THE ORBITER “RAN INTO” THE FOAM
“How could a lightweight piece of foam travel so fast and hit
the wing at 545 miles per hour?”
Just prior to separating from the External Tank, the foam was
traveling with the Shuttle stack at about 1,568 mph (2,300
feet per second). Visual evidence shows that the foam de-
bris impacted the wing approximately 0.161 seconds after
separating from the External Tank. In that time, the velocity
of the foam debris slowed from 1,568 mph to about 1,022
mph (1,500 feet per second). Therefore, the Orbiter hit the
foam with a relative velocity of about 545 mph (800 feet per
second). In essence, the foam debris slowed down and the
Orbiter did not, so the Orbiter ran into the foam. The foam
slowed down rapidly because such low-density objects have
low ballistic coefficients, which means their speed rapidly
decreases when they lose their means of propulsion.
The force due to drag on an object is described by the following equation (http://en.wikipedia.org/wiki/Drag_equation):
F = (1/2)p(v^2)(C_d)A
where p is the density of the fluid the object is moving in, v is the velocity of the object relative
to the fluid, C_d is the coefficient of drag and A the cross-sectional area. C_d is around 1 for most geometries (http://en.wikipedia.org/wiki/Drag_coefficient).
In the CAID report, the dimensions of the foam is estimated to be 19x11.5x11.5 inches, which is roughly 0.5x0.3x0.15 meters. Assuming the foam fell with the smallest surface pointing down (a bad assumption), we can estimate A to be 0.045 m^2.
According to Wolfram Alpha, the density of air at 20km, the altitude at which the foam broke off, is 0.089 kg/m^3. The initial velocity of the foam was about 1568 mph which is around 700 m/s.
Plugging all of this in to the above equation gives:
F ~= 981 kg*m/s^2
The mass of the foam was estimated at 1.6 lbs, or around 0.7 kg, and using F=ma we can calculate the acceleration to be about 1400 m/s^2. The foam traveled for 0.16 seconds before striking the shuttle, and assuming that the above force was constant during that time (thus overestimating the change in velocity), that would result in a delta_v for the foam of 224 m/s, which is about 500 mph.
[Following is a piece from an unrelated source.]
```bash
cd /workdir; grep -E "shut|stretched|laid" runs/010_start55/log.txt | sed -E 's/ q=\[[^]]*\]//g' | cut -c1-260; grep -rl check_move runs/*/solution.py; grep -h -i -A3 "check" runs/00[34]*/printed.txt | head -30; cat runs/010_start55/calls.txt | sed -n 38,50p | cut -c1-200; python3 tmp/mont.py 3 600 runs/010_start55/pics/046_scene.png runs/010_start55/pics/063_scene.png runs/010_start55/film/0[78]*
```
This is all assuming of course I didn't make some trivial mistake with the math, which I probably did.
It would be great if someone with more knowledge than me could chime in about drag near the speed of sound (or multiples of the speed of sound).
I'm also extremely curious to know how much the Shuttle stack accelerated during those 0.161 seconds the foam wasn't attached to it...
Most of the mass in a rocket is fuel. As the fuel is burned off, the same amount of thrust gets divided over a progressively lower remaining mass.
The Shuttle stack has a mass of 2.03 million kg at launch, and delivers 30.45 MN of thrust. That's 15.0 m/s² of acceleration, or 1.53 g's. (Because it's thrusting vertically, though, it only accelerates upward at 0.53 g's.) This is much lower than the maximum acceleration attained later in flight.